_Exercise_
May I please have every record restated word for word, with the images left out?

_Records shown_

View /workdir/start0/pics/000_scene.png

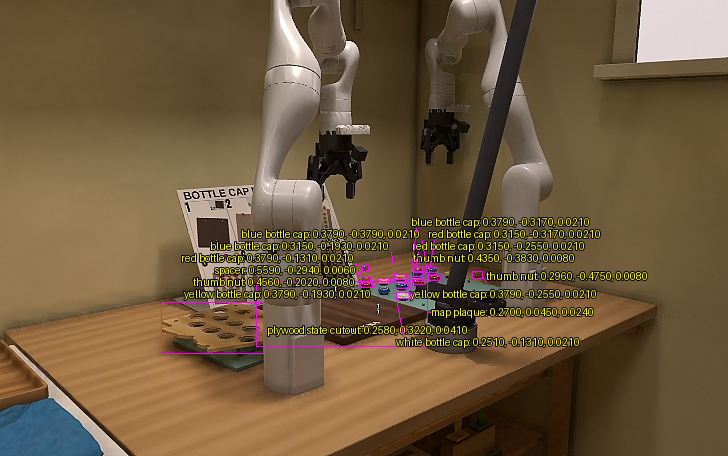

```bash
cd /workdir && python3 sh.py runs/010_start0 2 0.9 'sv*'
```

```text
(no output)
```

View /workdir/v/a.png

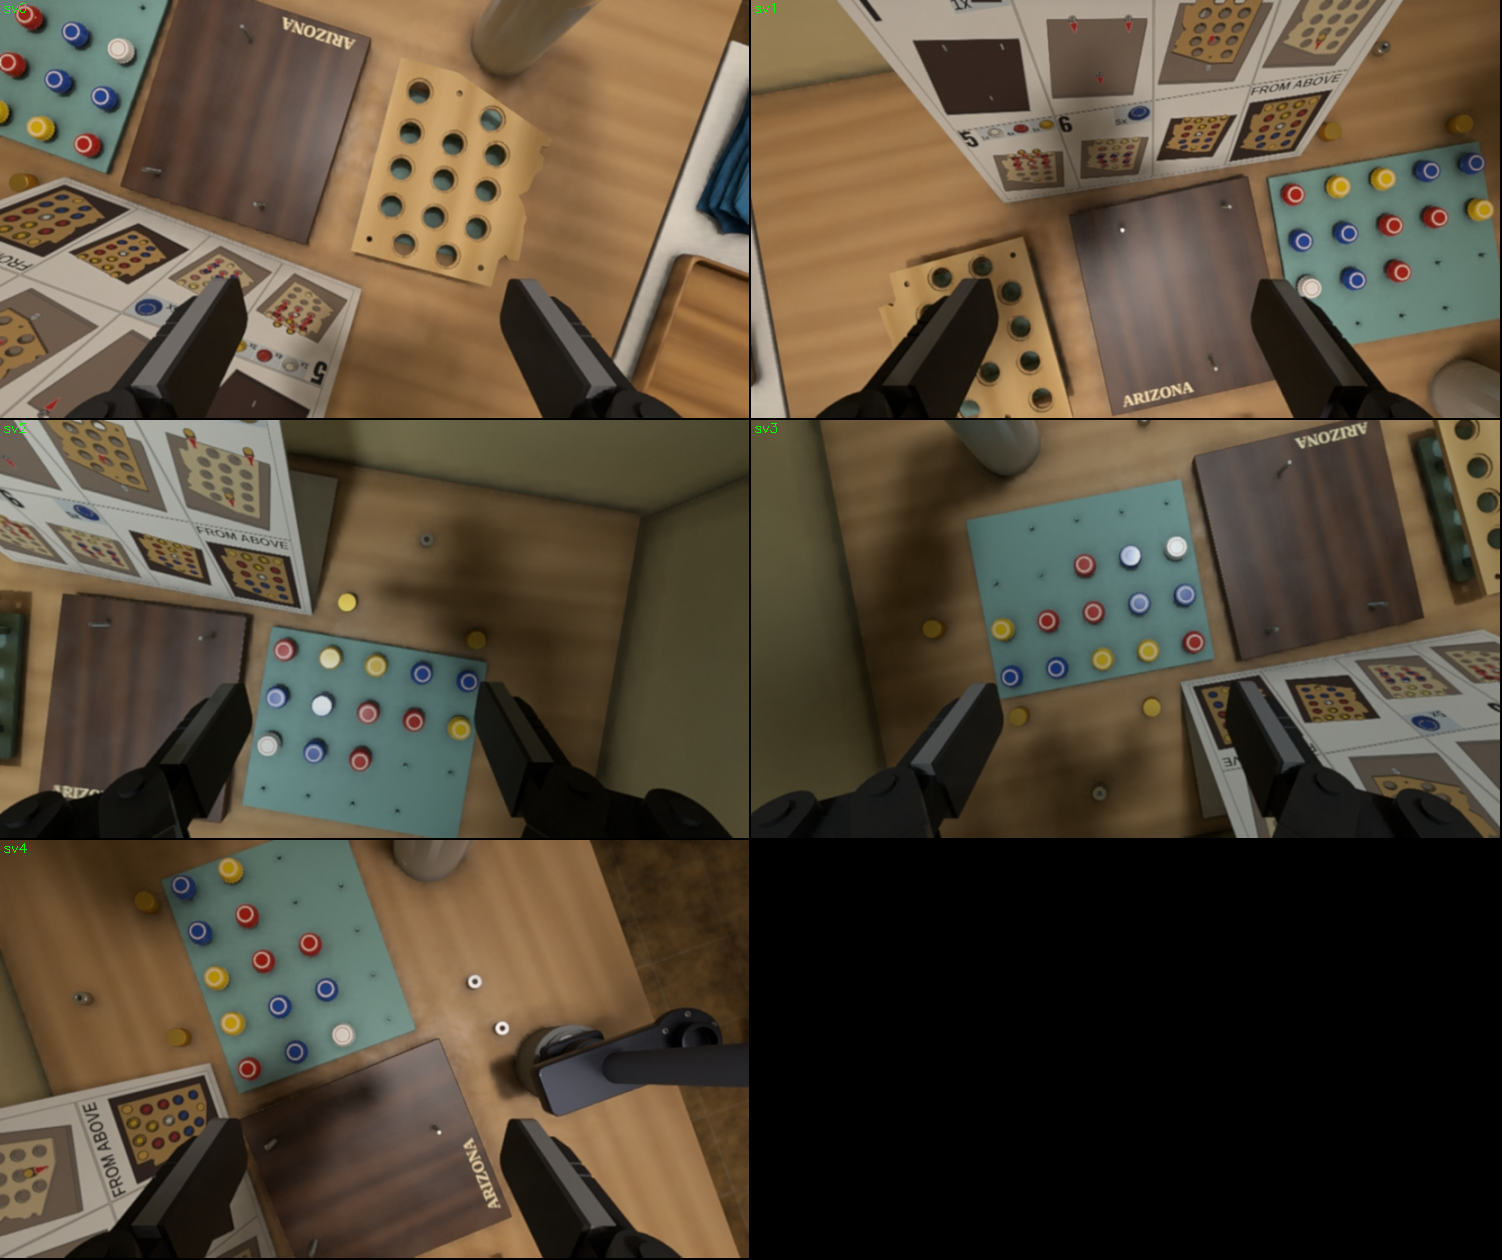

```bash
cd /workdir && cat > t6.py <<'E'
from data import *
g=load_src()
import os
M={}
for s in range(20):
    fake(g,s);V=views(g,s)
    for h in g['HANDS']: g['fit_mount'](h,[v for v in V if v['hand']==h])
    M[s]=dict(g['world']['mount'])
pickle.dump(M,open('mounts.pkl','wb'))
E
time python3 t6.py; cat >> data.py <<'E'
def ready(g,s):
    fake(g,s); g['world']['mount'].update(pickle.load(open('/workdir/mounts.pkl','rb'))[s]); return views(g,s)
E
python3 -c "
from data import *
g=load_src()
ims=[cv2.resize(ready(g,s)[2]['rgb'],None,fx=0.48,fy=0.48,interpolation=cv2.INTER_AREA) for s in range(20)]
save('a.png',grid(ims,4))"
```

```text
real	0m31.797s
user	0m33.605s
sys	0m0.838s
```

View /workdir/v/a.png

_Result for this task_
View /workdir/start0/pics/000_scene.png


```bash
cd /workdir && python3 sh.py runs/010_start0 2 0.9 'sv*'
```

```text
(no output)
```

View /workdir/v/a.png


```bash
cd /workdir && cat > t6.py <<'E'
from data import *
g=load_src()
import os
M={}
for s in range(20):
    fake(g,s);V=views(g,s)
    for h in g['HANDS']: g['fit_mount'](h,[v for v in V if v['hand']==h])
    M[s]=dict(g['world']['mount'])
pickle.dump(M,open('mounts.pkl','wb'))
E
time python3 t6.py; cat >> data.py <<'E'
def ready(g,s):
    fake(g,s); g['world']['mount'].update(pickle.load(open('/workdir/mounts.pkl','rb'))[s]); return views(g,s)
E
python3 -c "
from data import *
g=load_src()
ims=[cv2.resize(ready(g,s)[2]['rgb'],None,fx=0.48,fy=0.48,interpolation=cv2.INTER_AREA) for s in range(20)]
save('a.png',grid(ims,4))"
```

```text
real	0m31.797s
user	0m33.605s
sys	0m0.838s
```

View /workdir/v/a.png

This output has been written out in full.